Jakarta (ANTARA News) - Kementerian Komunikasi dan Informatika tetap meminta penyelenggara sistem elektronik menempatkan lokasi pusat data (data centre) di wilayah Indonesia seperti diatur Peraturan Pemerintah No. 82 tahun 2012 tentang Penyelenggaraan Sistem dan Transaksi Elektronik.

"Karena kalau data centre di luar negeri dan ada permasalahan, penegak hukum (Indonesia) sulit mencari datanya. Penegak hukum tidak dapat mengambilnya secara fisik karena masuk ke negara lain," kata Direktur Jenderal Aplikasi dan Informatika Kementerian Komunikasi dan Informatika, Ashwin Sasongko, disela diskusi terbuka Asosiasi E-Commerce Indonesia (IdEA) di Jakarta, Selasa.

Ashwin mengatakan penempatan pusat data di wilayah Indonesia berlaku bagi penyelenggara sistem elektronika yang beraktivitas transaksi di Indonesia, baik perusahaan baru atau perusahaan lama.

"(Perusahaan) yang baru dan perlu data centre, dia harus langsung menggunakan data centre yang ada di Indonesia. Kalau perusahaan lama dan memakai data centre di luar negeri, ada waktu untuk beralih ke data centre di Indonesia," kata Ashwin.

Terkait peletakan pusat data itu, Ketua Umum IdEA, Daniel Tumiwa, mengatakan pelaku bisnis akan memperhitungkan keuntungan dan kerugian jika menempatkan pusat data di Indonesia.

"Harganya mencapai dua kali lipat (jika pusat data) di Indonesia dan infrastruktur jalur data harus melewati negara lain yang itu akan dikenakan tarif," kata Daniel.

IdEA meminta pemerintah memberikan insentif bagi pelaku bisnis yang mengikuti aturan penenempatan pusat data sesuai PP No.82 tahun 2012.

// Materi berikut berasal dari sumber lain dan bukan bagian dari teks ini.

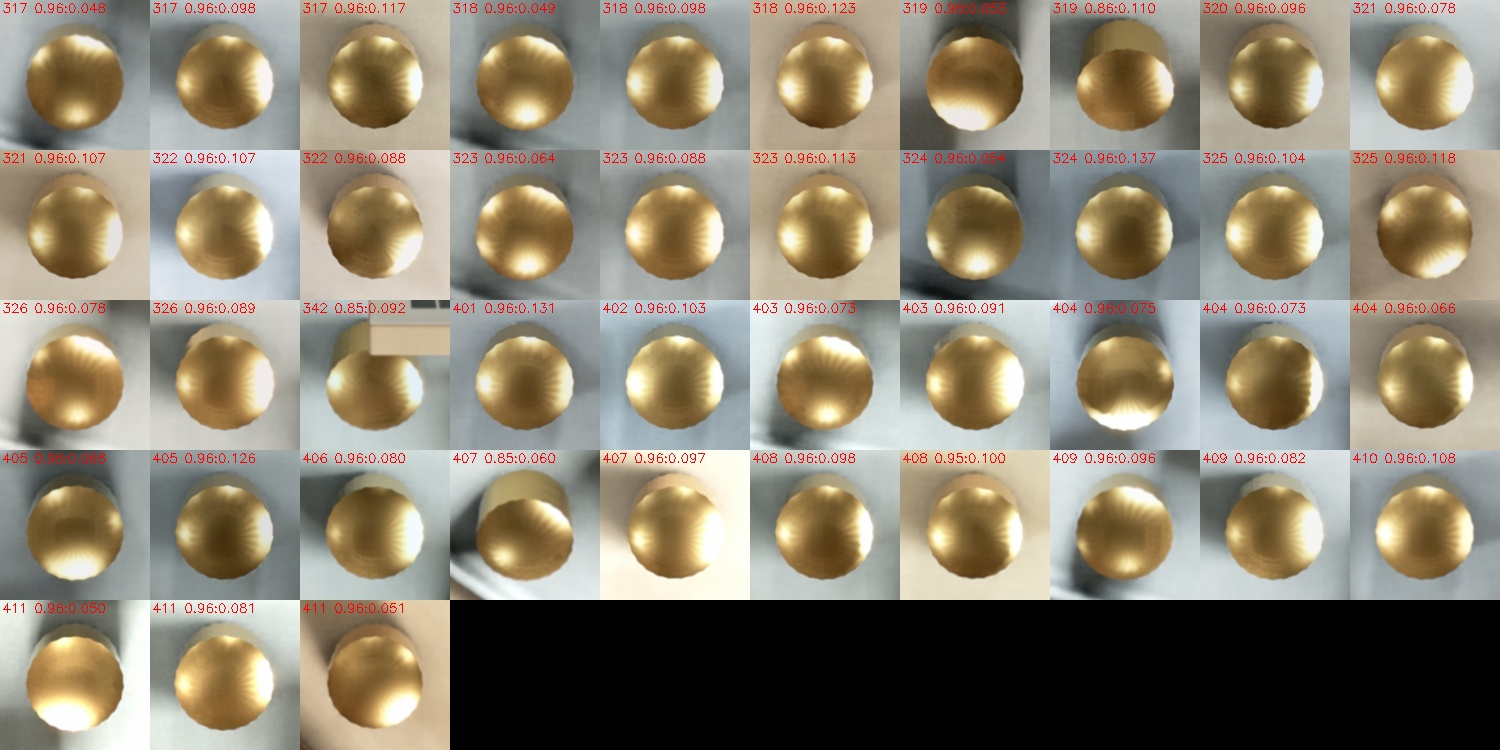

Namun, Menkominfo belum mengeluarkan regulasi yang mengatur aspek teknis penyelenggaraan sistem dan transaksi elektronika, termasuk kemungkinan insentif yang diharapkan IdEA.

"Saat ini, Rancangan Peraturan Menteri (terkait sistem dan transaksi elektronik) masih tahapan diskusi antara Kemkominfo dengan pihak-pihak terkait, seperti dengan IdEA," kata Ashwin.